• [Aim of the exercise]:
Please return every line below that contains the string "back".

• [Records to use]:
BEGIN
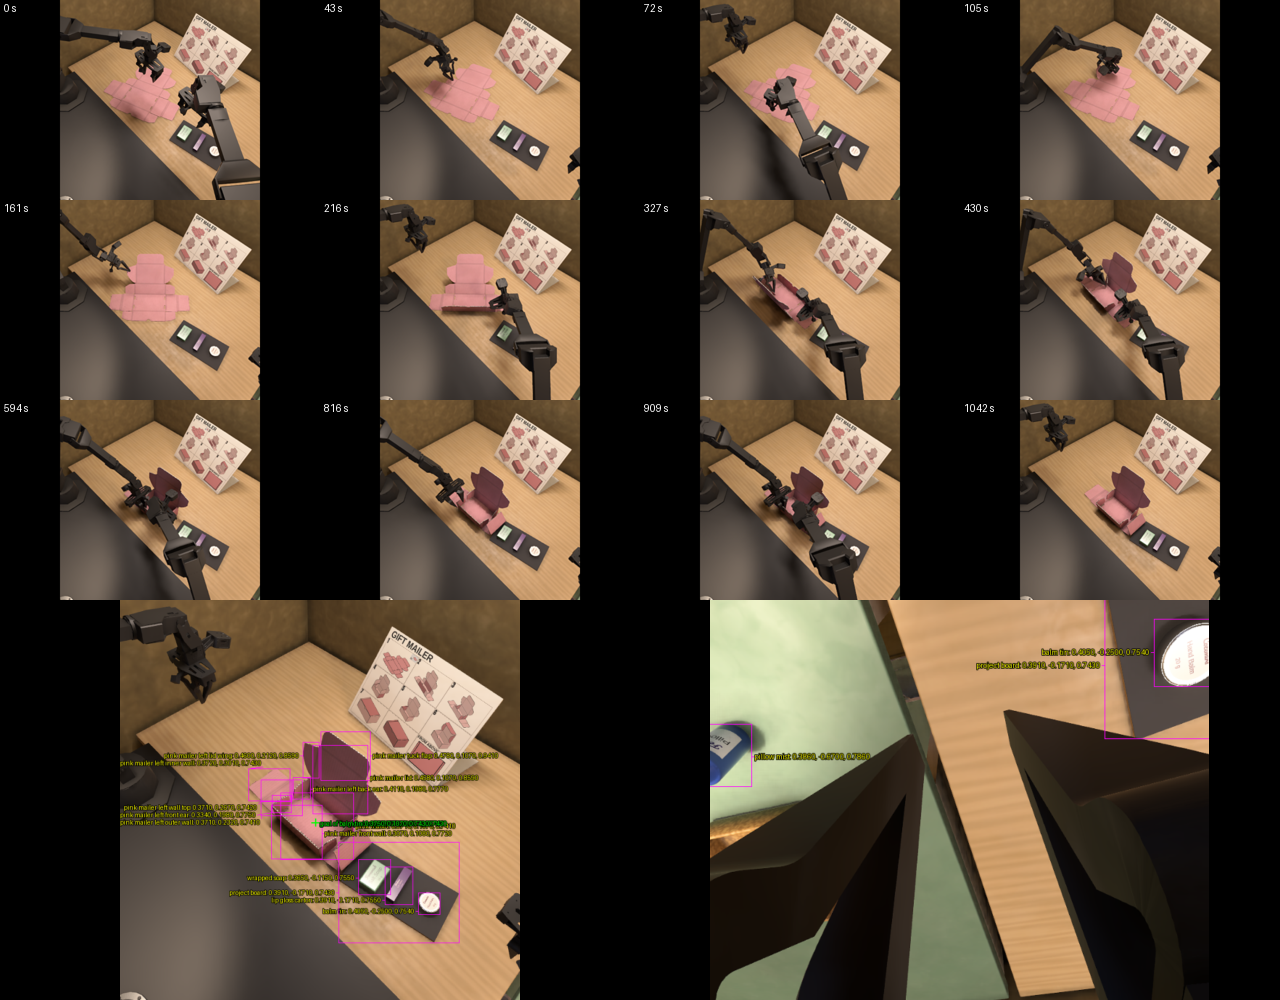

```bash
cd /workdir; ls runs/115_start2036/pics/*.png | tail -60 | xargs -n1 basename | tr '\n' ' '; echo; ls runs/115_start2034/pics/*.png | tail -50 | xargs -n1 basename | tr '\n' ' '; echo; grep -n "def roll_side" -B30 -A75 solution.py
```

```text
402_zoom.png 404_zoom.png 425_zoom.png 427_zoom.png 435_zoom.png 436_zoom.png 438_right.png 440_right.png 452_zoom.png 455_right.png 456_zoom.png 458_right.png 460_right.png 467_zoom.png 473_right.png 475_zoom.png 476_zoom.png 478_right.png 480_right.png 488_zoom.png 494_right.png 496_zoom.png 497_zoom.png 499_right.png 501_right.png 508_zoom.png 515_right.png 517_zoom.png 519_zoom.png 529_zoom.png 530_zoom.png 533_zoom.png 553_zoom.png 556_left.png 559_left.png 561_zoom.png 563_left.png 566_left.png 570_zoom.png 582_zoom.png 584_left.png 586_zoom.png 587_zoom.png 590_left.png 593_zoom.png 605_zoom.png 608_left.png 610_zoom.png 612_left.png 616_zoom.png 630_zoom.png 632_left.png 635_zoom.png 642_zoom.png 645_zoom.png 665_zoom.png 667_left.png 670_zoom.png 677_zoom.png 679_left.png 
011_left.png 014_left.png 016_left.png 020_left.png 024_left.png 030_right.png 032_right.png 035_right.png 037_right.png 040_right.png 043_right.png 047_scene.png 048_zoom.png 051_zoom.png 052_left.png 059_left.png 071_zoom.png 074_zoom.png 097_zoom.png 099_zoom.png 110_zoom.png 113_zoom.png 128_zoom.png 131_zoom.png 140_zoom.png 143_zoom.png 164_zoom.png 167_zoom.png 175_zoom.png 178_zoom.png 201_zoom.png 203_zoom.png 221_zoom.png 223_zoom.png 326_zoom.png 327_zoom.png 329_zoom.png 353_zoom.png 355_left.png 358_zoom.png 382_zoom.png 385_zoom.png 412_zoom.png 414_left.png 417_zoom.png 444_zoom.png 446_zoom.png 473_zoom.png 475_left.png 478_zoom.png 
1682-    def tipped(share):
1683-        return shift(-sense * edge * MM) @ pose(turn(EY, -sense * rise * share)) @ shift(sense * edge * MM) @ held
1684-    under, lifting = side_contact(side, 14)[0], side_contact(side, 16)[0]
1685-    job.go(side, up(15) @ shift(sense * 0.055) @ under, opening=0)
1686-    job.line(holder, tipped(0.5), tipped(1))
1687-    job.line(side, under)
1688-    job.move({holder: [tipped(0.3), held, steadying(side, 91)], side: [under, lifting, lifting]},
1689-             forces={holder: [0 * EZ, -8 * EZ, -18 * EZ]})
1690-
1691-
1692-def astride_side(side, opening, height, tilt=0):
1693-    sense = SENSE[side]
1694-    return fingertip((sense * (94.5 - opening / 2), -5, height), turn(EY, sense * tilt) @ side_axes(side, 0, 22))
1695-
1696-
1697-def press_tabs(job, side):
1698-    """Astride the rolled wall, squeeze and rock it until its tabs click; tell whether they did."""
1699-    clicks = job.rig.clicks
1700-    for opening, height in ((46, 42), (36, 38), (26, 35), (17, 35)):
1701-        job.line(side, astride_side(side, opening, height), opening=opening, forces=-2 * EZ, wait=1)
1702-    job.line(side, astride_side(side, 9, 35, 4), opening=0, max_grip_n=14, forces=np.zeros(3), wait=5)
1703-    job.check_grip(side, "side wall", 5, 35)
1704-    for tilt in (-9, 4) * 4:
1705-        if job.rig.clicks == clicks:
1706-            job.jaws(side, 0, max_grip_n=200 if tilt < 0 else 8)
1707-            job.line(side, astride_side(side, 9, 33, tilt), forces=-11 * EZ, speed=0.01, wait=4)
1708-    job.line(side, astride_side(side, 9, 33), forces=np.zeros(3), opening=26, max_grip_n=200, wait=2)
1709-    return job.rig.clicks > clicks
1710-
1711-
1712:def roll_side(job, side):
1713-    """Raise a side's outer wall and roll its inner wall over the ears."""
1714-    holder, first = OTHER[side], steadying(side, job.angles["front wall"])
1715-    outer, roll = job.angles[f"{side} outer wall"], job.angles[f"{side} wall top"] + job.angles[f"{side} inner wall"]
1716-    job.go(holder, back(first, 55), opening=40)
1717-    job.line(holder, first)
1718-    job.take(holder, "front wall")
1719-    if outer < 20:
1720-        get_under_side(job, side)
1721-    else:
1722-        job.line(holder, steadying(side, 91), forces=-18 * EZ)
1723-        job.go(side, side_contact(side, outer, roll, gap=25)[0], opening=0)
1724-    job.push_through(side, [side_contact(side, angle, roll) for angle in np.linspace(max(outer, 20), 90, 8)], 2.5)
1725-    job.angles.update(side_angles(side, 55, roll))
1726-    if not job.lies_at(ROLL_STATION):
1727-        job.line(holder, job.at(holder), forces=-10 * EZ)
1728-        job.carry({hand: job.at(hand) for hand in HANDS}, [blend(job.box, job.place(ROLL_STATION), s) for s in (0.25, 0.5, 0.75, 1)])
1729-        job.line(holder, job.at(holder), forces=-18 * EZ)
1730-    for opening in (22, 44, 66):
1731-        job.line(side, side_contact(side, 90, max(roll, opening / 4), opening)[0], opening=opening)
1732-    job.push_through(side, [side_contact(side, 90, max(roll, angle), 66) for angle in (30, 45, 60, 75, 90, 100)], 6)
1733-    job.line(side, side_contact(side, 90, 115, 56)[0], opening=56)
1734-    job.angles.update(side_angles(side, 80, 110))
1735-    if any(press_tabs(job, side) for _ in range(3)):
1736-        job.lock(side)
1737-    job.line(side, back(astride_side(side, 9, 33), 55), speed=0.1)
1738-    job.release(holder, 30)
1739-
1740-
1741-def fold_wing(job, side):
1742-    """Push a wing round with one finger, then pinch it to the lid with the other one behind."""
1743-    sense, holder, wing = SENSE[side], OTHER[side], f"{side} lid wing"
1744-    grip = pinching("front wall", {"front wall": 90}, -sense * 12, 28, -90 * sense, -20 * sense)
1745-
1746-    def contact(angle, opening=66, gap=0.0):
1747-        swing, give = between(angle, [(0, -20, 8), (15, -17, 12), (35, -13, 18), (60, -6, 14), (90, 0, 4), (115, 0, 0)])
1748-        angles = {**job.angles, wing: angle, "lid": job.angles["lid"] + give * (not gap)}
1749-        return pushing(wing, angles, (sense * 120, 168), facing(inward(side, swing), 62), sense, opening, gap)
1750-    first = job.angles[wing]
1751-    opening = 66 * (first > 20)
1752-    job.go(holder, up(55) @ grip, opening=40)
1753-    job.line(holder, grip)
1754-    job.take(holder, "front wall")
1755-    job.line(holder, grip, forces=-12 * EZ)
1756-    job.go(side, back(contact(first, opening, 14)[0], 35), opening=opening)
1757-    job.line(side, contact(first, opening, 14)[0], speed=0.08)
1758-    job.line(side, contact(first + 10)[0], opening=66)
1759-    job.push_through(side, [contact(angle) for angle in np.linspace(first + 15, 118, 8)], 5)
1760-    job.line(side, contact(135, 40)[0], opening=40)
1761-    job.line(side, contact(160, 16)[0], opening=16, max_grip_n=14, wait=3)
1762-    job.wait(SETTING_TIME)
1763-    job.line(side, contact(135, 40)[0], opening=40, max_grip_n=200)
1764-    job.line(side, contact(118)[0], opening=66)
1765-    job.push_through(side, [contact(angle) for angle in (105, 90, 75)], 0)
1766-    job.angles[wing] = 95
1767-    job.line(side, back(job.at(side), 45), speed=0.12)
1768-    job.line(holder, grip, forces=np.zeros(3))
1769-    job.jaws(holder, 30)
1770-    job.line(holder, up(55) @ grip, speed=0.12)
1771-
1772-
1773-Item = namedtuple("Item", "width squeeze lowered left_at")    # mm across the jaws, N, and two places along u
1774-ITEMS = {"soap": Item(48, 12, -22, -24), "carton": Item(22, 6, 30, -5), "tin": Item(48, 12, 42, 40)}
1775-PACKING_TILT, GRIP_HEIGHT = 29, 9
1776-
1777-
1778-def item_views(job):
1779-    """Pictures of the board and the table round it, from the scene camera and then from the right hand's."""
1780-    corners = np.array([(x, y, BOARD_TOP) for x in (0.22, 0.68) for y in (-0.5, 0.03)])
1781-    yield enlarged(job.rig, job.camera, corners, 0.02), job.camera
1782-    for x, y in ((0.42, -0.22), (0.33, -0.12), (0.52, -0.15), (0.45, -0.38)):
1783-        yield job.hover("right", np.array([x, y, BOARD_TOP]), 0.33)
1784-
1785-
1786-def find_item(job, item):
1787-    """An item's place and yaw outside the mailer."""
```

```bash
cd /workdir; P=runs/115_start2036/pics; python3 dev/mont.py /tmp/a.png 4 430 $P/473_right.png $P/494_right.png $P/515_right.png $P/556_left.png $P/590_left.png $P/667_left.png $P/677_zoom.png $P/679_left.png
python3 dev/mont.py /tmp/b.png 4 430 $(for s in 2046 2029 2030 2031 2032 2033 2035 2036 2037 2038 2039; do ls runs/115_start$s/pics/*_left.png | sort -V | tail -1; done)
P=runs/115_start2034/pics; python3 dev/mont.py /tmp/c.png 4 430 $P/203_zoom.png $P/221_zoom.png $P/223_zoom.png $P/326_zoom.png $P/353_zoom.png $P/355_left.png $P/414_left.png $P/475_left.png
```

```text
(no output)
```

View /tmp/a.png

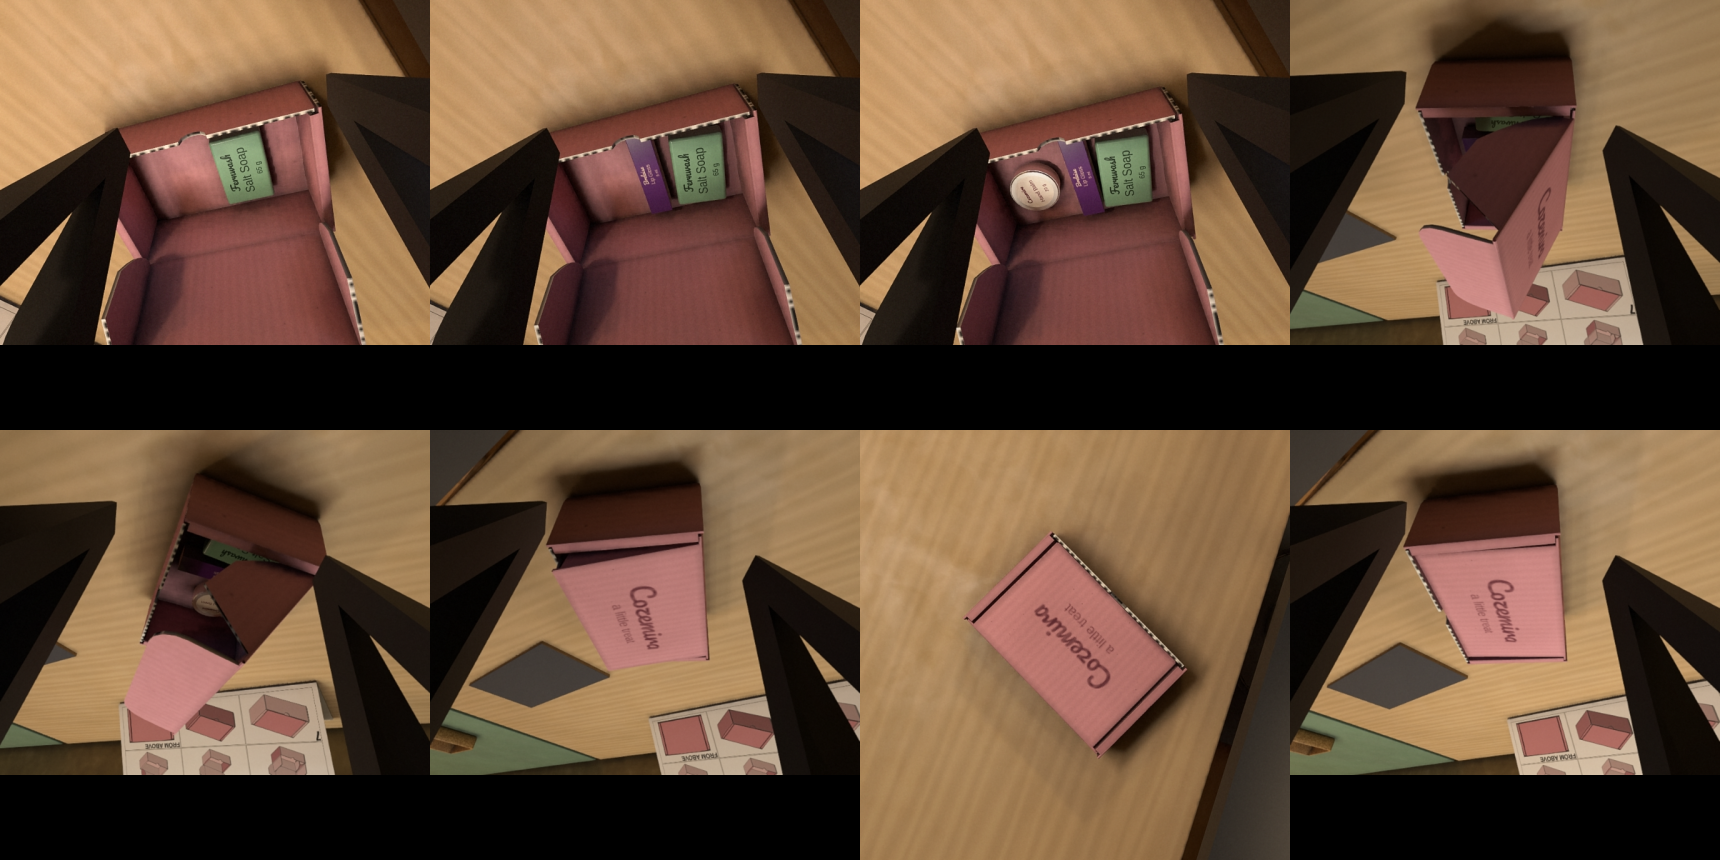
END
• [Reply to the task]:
1716-    job.go(holder, back(first, 55), opening=40)
1737-    job.line(side, back(astride_side(side, 9, 33), 55), speed=0.1)
1756-    job.go(side, back(contact(first, opening, 14)[0], 35), opening=opening)
1767-    job.line(side, back(job.at(side), 45), speed=0.12)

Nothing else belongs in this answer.